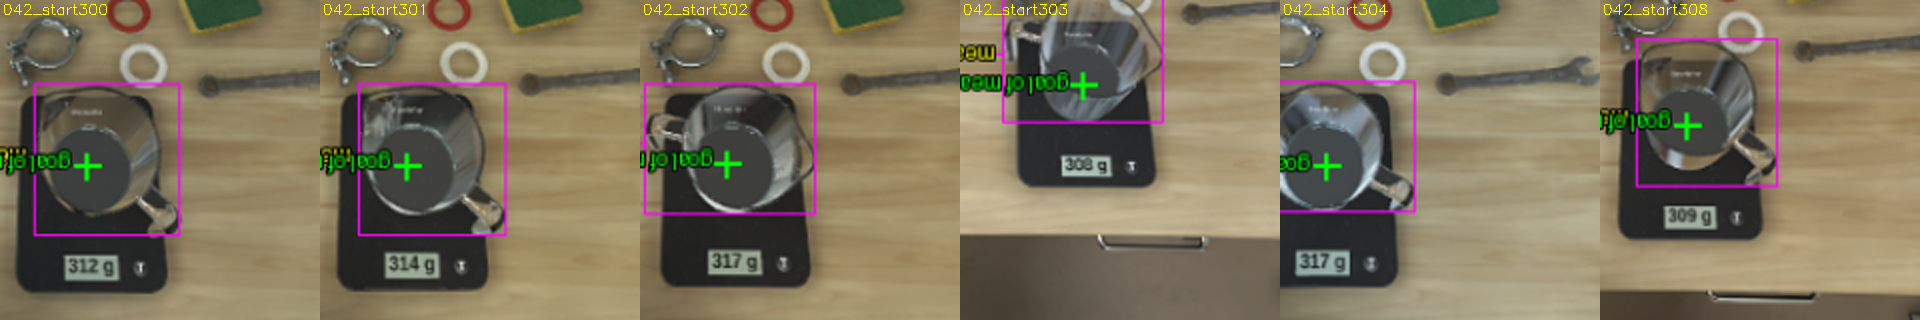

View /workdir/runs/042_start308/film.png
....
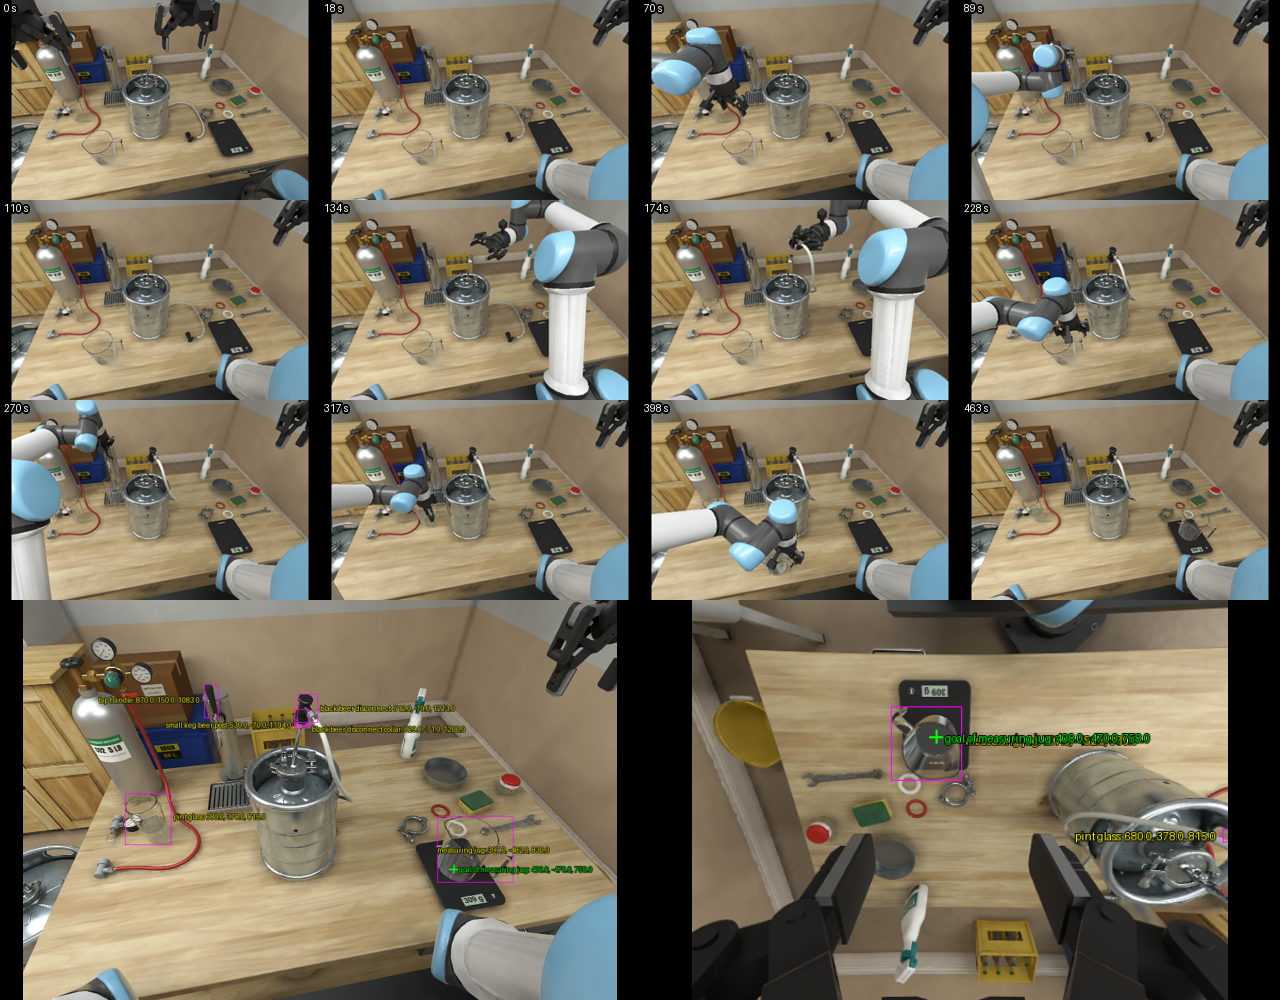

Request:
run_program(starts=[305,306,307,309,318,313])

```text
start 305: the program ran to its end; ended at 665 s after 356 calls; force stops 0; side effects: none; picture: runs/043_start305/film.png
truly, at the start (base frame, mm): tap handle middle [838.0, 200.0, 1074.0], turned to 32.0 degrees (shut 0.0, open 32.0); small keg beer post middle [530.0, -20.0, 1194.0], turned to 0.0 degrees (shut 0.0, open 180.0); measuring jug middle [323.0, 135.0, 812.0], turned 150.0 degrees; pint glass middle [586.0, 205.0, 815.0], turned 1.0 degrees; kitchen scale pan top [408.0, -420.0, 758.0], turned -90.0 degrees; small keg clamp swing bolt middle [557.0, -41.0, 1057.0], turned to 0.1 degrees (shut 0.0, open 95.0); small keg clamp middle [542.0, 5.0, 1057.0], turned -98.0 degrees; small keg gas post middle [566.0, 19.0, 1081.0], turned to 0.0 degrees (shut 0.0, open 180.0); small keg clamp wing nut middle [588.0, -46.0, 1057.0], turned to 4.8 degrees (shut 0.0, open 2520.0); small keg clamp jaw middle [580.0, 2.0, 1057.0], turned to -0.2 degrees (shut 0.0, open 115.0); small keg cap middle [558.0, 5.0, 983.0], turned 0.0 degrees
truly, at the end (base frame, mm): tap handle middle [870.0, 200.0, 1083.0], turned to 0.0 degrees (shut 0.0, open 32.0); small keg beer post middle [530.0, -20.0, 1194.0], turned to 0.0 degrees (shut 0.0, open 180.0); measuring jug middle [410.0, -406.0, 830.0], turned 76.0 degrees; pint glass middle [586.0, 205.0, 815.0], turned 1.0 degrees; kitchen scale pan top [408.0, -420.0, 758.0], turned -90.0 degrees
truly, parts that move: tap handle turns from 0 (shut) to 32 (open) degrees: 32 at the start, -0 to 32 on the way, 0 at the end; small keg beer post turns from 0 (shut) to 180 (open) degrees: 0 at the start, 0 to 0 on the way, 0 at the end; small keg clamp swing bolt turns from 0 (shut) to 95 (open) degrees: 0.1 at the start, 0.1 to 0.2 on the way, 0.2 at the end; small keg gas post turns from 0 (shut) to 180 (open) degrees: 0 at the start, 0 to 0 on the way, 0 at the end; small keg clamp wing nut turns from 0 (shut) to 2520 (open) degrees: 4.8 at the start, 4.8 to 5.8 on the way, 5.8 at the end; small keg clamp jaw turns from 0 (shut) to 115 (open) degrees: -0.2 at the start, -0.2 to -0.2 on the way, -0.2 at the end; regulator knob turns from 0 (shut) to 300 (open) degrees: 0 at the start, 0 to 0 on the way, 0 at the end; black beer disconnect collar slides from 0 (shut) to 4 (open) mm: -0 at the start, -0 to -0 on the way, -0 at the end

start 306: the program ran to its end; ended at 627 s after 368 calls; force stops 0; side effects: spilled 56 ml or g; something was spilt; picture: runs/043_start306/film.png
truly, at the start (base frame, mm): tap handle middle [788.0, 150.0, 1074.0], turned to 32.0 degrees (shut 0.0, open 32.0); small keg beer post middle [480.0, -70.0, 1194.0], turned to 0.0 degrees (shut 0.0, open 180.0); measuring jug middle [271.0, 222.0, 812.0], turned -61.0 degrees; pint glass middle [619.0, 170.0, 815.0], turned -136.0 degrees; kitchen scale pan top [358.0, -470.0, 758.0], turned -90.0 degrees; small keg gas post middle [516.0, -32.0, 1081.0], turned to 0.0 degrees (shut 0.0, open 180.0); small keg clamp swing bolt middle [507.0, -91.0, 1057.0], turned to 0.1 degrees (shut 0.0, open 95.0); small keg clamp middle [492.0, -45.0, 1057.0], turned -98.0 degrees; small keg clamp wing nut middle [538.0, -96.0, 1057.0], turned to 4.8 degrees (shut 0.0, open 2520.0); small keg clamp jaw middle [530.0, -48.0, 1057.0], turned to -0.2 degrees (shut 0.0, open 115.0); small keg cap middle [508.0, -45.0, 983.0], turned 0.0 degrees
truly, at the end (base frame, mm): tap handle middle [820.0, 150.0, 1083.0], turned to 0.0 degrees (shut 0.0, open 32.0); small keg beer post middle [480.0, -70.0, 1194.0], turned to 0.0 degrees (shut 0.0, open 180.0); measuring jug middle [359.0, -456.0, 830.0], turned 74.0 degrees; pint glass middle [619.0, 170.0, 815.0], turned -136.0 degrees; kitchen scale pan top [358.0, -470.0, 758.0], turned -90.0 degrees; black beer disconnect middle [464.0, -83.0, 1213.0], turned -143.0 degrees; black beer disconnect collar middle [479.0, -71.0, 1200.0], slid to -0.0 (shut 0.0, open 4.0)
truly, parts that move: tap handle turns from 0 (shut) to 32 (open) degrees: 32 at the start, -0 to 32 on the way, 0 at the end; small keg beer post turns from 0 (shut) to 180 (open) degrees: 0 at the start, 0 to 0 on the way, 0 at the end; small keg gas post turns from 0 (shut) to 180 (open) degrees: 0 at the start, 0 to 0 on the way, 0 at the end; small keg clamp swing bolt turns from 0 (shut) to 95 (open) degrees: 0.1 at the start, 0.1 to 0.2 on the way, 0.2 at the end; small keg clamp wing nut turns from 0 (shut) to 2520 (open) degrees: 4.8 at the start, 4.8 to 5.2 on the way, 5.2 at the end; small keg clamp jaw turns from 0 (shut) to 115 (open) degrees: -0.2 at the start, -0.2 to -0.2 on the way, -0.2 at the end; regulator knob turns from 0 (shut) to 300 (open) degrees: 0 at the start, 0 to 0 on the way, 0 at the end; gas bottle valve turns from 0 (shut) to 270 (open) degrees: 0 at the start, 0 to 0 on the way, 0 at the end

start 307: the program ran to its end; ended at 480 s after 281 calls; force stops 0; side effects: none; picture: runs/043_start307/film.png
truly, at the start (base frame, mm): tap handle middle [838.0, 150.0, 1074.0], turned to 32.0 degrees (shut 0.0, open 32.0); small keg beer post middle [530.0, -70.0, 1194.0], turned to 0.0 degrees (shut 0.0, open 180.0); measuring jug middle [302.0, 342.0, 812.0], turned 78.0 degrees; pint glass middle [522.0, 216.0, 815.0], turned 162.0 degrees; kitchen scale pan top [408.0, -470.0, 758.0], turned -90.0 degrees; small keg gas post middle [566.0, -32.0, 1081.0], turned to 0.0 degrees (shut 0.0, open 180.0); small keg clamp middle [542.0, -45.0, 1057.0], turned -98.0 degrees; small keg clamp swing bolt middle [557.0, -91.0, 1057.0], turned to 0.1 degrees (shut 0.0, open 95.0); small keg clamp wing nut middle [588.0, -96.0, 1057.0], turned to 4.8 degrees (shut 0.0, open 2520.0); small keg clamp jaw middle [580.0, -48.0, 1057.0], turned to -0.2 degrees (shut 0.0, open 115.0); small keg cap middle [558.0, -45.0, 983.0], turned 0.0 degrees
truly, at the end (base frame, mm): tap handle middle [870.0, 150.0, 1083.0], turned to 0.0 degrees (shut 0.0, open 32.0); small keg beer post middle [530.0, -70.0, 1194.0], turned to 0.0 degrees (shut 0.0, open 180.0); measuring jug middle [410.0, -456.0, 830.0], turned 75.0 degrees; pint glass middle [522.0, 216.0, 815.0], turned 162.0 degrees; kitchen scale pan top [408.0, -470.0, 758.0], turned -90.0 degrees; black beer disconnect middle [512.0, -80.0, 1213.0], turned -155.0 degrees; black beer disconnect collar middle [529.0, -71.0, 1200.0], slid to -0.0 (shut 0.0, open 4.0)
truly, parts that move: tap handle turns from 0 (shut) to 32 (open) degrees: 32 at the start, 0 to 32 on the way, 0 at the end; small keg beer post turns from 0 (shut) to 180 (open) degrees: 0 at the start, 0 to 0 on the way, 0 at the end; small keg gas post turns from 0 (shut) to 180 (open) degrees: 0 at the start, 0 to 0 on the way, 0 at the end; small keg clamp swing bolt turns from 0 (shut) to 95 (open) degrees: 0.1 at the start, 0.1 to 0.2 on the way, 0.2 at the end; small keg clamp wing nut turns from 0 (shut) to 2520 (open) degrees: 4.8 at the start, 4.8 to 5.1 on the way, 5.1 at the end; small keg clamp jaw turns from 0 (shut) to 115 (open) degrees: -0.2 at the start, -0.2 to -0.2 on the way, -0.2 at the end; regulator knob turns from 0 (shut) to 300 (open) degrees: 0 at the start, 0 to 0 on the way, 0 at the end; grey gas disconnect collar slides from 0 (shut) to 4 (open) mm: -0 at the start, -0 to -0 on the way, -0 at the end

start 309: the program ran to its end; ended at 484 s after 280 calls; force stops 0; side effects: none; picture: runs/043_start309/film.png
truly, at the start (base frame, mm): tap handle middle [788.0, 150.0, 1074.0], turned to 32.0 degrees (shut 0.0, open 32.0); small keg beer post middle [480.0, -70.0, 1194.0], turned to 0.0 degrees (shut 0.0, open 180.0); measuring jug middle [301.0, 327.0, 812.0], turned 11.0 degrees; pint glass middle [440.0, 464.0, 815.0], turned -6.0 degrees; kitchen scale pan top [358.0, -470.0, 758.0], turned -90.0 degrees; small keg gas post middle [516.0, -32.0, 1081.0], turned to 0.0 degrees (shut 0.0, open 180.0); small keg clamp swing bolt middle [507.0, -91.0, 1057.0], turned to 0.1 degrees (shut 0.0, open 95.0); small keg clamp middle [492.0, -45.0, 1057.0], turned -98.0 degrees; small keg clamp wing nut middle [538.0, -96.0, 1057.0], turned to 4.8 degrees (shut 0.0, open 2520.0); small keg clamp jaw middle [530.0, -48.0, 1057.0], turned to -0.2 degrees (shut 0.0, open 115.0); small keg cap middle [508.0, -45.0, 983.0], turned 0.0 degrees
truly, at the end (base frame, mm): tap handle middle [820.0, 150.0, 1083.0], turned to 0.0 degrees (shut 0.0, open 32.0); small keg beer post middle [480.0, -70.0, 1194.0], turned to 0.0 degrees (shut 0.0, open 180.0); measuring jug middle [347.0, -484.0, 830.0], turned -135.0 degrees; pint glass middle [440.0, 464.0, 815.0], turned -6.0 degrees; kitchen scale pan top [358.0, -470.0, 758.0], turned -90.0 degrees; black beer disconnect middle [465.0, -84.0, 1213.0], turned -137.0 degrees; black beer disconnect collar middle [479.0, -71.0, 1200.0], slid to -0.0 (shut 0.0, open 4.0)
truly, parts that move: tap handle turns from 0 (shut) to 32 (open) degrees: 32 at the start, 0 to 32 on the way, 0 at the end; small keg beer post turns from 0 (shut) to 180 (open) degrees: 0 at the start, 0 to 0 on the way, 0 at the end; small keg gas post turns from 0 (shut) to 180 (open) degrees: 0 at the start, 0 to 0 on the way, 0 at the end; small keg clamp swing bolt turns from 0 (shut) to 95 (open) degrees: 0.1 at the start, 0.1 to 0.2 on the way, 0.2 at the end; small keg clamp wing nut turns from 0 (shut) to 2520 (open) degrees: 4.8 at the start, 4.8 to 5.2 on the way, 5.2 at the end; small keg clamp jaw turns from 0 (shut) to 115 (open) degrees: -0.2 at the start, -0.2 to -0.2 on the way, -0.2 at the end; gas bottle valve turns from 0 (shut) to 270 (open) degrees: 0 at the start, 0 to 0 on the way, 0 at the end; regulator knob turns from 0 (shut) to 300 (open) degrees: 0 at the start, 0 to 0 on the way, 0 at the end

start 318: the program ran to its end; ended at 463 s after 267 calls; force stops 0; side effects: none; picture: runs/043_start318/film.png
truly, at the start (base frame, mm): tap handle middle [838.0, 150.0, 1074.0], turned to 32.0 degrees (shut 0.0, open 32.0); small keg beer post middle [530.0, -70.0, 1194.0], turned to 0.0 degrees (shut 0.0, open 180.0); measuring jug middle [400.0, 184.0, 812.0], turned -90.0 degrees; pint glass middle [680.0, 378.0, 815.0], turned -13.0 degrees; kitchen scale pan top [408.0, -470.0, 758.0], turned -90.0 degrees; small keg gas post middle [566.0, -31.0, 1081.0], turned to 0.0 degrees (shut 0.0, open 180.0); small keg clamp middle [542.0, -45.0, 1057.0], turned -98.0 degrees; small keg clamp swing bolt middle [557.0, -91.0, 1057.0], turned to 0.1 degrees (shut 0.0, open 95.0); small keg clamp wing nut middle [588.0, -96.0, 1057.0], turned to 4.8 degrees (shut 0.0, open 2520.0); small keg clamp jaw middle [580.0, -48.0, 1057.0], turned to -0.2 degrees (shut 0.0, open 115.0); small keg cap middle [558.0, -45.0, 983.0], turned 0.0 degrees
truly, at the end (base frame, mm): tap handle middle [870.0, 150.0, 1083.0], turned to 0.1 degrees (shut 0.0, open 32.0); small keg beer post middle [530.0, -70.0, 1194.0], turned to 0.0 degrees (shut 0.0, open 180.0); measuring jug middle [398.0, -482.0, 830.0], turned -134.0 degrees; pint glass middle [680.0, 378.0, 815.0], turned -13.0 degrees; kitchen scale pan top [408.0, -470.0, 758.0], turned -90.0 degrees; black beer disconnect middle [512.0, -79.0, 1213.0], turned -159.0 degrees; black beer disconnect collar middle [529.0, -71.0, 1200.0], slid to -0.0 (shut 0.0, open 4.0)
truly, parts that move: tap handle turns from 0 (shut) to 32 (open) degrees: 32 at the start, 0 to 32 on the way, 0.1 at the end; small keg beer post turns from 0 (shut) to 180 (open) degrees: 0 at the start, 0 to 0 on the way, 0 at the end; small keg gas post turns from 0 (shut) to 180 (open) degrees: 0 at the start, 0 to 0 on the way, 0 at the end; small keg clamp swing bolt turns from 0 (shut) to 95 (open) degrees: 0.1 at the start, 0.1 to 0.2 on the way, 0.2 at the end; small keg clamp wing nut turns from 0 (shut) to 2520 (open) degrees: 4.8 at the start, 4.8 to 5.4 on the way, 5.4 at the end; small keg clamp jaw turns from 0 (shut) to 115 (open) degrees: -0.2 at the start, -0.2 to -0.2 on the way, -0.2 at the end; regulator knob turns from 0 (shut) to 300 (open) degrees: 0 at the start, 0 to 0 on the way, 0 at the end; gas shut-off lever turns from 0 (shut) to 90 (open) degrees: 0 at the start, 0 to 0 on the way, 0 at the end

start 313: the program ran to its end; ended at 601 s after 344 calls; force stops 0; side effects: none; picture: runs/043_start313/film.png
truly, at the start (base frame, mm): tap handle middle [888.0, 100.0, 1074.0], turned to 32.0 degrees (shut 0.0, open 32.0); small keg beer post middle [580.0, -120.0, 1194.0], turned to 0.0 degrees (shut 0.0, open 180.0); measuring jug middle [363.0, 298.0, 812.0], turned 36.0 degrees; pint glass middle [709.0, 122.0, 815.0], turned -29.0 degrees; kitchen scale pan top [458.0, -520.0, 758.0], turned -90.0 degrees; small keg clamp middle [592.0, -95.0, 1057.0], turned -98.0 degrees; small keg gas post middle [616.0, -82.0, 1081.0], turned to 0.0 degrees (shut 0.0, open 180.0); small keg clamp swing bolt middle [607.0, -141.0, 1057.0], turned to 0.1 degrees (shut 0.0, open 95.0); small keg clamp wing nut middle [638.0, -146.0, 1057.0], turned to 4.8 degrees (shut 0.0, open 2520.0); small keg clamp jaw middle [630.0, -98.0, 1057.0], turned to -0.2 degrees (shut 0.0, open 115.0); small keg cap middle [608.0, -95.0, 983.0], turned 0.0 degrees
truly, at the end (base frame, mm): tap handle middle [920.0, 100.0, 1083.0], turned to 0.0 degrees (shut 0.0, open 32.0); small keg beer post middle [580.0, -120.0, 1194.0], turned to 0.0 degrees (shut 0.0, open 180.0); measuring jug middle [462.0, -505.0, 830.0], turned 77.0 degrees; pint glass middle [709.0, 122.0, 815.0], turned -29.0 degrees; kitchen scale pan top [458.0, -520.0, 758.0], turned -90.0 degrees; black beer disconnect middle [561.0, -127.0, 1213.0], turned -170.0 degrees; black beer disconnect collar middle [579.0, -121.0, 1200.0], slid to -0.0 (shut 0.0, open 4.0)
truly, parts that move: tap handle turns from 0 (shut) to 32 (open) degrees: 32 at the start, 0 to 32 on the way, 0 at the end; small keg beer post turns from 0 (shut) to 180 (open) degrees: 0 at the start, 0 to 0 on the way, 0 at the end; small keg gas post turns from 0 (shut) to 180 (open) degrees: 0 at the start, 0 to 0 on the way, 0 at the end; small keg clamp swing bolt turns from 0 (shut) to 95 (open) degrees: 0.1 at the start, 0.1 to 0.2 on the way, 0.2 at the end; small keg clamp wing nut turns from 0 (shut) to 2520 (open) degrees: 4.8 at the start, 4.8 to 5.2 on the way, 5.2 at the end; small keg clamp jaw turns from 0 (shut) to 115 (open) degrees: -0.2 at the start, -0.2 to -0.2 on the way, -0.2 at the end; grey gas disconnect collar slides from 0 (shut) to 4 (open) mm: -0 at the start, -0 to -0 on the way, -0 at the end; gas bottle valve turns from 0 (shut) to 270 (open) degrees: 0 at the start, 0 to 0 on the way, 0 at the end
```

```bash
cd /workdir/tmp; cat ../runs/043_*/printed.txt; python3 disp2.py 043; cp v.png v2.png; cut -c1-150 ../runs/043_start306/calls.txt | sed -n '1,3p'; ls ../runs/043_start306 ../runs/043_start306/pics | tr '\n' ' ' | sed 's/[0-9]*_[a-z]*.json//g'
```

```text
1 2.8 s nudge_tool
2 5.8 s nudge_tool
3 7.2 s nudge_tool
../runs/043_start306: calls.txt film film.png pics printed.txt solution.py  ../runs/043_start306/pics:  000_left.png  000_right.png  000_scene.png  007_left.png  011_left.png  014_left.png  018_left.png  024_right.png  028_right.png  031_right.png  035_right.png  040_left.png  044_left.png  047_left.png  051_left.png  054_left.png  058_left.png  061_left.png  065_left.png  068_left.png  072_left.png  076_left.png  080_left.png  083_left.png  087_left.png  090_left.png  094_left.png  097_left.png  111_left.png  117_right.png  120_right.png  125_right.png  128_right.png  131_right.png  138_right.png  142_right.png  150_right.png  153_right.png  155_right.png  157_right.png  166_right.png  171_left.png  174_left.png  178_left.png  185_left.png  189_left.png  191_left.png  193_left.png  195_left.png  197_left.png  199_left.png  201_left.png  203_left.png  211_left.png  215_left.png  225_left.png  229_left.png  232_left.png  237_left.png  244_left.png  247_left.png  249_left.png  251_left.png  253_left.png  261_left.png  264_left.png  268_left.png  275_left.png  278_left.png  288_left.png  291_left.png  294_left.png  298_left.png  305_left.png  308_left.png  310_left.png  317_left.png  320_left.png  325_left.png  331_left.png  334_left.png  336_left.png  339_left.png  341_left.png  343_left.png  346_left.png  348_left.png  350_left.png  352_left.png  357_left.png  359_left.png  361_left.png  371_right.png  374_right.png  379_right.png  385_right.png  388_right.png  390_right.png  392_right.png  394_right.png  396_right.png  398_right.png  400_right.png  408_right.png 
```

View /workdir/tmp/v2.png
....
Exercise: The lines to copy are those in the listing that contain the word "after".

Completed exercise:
start 305: the program ran to its end; ended at 665 s after 356 calls; force stops 0; side effects: none; picture: runs/043_start305/film.png
start 306: the program ran to its end; ended at 627 s after 368 calls; force stops 0; side effects: spilled 56 ml or g; something was spilt; picture: runs/043_start306/film.png
start 307: the program ran to its end; ended at 480 s after 281 calls; force stops 0; side effects: none; picture: runs/043_start307/film.png
start 309: the program ran to its end; ended at 484 s after 280 calls; force stops 0; side effects: none; picture: runs/043_start309/film.png
start 318: the program ran to its end; ended at 463 s after 267 calls; force stops 0; side effects: none; picture: runs/043_start318/film.png
start 313: the program ran to its end; ended at 601 s after 344 calls; force stops 0; side effects: none; picture: runs/043_start313/film.png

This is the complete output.